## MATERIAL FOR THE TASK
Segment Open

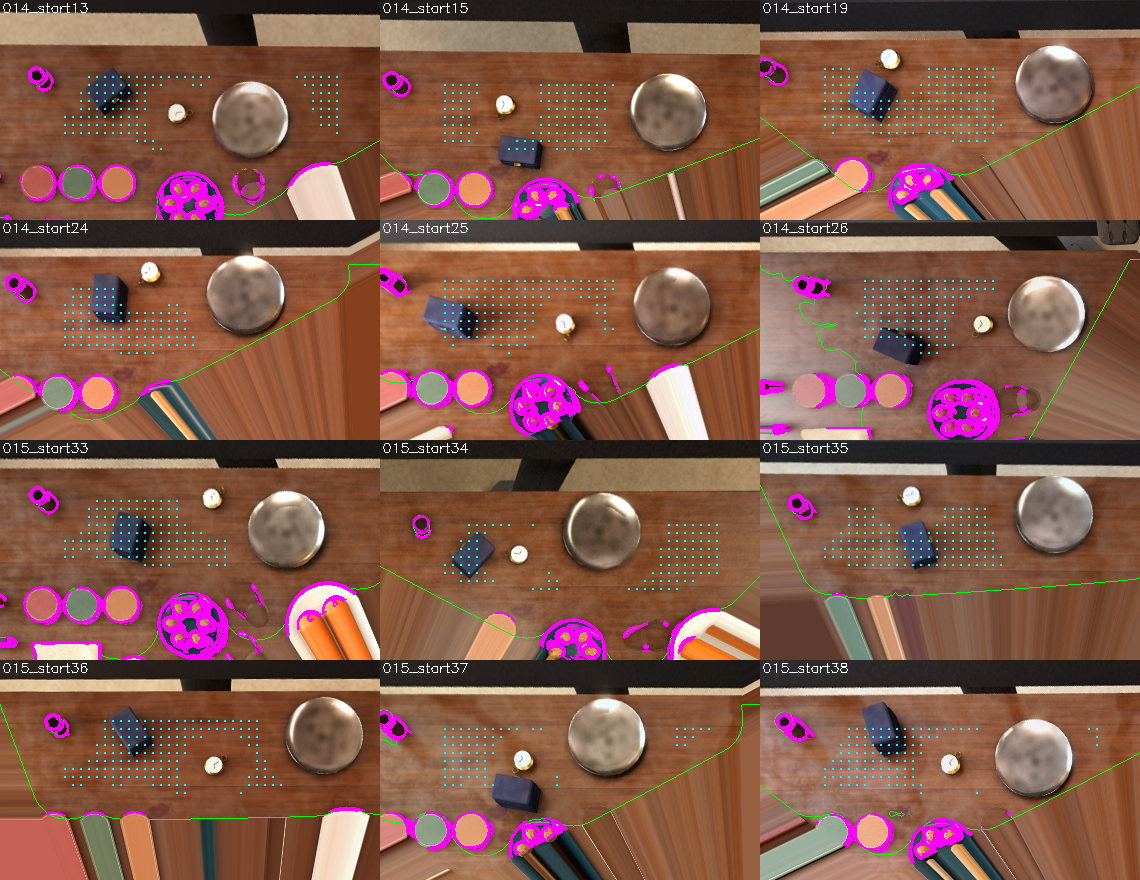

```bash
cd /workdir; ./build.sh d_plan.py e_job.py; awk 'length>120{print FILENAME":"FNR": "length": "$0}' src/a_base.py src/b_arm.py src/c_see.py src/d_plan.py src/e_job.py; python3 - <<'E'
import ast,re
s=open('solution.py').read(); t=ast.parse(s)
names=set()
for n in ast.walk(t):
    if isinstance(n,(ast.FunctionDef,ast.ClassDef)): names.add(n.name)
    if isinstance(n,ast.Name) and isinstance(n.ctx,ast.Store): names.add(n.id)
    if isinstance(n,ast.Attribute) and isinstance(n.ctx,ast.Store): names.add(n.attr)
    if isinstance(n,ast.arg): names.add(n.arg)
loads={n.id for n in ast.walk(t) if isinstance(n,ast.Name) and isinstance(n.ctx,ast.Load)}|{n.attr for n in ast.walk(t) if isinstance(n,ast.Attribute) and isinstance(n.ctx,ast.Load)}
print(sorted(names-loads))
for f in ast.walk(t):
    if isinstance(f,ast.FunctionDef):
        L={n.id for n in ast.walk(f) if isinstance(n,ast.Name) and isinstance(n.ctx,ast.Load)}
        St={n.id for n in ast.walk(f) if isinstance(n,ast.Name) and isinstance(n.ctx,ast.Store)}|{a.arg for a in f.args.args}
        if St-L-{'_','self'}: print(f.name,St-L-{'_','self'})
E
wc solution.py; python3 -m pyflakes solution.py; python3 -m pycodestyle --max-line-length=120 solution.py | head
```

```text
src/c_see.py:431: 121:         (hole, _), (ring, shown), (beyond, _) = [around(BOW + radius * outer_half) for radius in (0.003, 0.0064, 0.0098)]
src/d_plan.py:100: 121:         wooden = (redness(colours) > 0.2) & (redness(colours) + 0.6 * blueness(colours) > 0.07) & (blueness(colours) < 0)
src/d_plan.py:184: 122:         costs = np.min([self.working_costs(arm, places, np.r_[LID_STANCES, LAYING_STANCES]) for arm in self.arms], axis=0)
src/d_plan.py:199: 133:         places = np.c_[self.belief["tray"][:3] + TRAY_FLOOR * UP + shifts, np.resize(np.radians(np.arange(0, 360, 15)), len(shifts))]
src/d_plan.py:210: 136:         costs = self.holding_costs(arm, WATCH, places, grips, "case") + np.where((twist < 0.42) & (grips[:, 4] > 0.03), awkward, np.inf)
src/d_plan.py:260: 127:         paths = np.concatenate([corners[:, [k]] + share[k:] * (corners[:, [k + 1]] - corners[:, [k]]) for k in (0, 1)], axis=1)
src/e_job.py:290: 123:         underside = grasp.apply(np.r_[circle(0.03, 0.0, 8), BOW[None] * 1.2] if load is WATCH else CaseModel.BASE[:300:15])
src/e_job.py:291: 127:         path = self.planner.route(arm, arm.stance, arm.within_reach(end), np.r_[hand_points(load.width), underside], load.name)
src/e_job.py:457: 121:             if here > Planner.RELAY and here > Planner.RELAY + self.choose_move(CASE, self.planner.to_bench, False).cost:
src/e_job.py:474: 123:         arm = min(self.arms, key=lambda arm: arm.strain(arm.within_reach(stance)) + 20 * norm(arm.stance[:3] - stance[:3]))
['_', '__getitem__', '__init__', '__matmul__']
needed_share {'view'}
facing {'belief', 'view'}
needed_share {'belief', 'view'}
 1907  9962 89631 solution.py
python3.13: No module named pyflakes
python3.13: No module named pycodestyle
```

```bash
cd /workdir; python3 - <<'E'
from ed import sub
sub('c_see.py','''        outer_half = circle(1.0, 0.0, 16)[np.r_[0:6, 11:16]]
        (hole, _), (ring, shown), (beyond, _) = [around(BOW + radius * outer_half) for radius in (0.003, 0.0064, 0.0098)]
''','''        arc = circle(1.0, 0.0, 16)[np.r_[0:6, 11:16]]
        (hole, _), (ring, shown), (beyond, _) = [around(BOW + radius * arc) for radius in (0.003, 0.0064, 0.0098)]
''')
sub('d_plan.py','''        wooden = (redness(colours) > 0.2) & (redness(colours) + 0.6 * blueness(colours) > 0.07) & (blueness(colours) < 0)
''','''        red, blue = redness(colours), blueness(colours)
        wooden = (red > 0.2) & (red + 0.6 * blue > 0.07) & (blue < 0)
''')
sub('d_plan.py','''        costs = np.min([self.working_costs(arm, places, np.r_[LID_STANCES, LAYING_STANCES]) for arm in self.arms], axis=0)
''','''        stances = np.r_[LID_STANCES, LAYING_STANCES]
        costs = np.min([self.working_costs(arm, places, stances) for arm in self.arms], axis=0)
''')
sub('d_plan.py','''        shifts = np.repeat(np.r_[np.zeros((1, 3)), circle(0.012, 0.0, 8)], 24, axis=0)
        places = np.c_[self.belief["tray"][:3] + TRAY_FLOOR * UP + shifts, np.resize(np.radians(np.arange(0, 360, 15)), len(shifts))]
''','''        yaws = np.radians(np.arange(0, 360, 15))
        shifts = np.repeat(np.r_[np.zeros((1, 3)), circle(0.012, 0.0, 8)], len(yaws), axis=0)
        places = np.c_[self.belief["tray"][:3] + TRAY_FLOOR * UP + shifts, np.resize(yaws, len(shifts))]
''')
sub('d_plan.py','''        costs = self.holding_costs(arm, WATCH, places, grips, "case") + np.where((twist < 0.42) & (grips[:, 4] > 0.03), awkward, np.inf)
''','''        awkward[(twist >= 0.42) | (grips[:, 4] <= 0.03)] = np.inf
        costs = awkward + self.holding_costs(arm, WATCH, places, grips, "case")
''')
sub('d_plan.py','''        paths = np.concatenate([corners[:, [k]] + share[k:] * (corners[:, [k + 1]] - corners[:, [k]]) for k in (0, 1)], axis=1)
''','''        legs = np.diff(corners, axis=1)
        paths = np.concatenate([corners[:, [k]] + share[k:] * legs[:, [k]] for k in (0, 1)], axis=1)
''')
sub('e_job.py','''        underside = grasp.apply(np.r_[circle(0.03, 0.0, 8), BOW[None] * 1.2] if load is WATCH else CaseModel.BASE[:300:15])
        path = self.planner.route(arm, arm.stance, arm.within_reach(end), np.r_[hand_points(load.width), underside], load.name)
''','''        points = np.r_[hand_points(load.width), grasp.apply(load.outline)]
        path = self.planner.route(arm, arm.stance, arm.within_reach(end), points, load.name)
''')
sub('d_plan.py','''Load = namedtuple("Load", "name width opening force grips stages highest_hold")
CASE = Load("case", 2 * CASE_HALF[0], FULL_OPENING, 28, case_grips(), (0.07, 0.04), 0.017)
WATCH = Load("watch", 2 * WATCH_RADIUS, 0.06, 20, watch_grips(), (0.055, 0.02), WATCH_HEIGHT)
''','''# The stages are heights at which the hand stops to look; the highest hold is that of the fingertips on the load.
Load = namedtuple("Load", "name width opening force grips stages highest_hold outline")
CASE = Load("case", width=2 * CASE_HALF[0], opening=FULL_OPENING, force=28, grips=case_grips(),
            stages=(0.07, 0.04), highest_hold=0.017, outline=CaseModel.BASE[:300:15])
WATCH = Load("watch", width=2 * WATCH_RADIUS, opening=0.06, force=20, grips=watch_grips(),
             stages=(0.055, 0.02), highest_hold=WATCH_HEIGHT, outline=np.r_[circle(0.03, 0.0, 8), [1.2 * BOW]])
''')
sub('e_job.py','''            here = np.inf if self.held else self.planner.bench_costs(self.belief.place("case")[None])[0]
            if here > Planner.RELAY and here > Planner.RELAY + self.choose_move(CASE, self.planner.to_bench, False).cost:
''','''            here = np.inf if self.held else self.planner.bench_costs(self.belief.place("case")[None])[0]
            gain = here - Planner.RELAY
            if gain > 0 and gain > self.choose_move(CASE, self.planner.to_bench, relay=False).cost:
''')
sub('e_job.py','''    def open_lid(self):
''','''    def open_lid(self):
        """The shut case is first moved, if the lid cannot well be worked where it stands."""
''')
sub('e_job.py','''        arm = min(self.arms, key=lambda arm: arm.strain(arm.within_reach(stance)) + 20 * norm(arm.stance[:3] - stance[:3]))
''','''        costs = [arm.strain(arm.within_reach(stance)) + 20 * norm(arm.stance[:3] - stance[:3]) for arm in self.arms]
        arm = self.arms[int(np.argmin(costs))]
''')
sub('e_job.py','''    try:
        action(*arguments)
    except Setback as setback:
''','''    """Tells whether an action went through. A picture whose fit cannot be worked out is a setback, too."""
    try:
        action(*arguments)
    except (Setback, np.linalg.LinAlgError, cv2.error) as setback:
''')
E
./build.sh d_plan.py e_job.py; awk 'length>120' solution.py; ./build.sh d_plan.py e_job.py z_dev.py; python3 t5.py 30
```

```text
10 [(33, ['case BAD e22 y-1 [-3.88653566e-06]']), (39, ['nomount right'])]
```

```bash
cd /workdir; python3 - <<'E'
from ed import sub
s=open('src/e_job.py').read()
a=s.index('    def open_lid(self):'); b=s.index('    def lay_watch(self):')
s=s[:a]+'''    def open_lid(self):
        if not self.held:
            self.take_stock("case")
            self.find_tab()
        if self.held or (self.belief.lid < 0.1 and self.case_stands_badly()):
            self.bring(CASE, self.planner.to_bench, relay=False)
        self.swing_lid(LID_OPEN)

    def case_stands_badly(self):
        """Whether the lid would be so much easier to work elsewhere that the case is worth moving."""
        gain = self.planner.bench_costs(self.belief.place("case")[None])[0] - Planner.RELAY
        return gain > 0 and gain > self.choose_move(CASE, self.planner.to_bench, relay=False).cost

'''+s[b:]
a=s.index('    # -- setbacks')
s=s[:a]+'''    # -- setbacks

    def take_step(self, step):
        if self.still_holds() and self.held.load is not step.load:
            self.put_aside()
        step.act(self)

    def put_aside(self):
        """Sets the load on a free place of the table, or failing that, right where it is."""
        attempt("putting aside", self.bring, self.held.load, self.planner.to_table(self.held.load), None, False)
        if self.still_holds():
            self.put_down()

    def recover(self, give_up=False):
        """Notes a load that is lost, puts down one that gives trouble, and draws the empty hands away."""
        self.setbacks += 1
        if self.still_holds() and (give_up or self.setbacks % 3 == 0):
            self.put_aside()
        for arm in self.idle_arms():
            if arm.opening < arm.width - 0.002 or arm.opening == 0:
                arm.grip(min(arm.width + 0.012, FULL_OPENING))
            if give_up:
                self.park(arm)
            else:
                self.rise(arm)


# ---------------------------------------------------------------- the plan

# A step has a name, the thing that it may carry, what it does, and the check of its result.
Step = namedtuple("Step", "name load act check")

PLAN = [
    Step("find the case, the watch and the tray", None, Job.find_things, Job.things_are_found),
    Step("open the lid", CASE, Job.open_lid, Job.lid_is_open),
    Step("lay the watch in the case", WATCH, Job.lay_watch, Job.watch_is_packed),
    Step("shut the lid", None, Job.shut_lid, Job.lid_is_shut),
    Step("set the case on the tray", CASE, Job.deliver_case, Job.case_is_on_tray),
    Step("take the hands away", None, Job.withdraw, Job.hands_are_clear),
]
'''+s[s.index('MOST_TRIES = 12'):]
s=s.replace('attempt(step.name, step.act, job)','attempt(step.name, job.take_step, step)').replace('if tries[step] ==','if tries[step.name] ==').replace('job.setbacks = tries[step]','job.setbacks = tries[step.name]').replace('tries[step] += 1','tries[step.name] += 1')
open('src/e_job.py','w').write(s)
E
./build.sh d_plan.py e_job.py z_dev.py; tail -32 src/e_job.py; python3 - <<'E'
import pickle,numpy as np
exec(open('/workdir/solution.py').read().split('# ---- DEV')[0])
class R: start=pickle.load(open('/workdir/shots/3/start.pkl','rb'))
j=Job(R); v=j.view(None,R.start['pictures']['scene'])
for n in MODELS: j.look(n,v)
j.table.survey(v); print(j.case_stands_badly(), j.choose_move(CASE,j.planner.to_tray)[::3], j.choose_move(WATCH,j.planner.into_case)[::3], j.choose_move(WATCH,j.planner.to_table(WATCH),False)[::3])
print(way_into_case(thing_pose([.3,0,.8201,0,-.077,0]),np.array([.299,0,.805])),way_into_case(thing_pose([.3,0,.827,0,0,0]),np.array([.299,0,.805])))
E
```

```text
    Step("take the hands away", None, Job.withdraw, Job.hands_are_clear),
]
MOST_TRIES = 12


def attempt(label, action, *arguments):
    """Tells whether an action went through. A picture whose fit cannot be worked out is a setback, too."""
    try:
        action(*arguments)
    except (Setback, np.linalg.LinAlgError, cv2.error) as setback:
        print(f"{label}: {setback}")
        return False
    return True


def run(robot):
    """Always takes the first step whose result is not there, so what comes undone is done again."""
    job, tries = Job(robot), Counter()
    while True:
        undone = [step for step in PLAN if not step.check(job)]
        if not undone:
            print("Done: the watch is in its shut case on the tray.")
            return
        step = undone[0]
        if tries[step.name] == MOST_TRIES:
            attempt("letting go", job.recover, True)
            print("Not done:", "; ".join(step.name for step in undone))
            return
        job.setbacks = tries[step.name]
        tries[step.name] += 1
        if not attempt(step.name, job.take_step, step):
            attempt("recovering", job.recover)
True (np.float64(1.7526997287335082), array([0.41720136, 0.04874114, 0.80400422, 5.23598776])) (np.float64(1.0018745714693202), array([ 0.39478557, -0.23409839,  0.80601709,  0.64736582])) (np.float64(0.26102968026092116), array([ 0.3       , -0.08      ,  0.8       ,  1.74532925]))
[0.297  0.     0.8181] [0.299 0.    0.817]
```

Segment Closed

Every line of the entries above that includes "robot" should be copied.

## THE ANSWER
def run(robot):
    job, tries = Job(robot), Counter()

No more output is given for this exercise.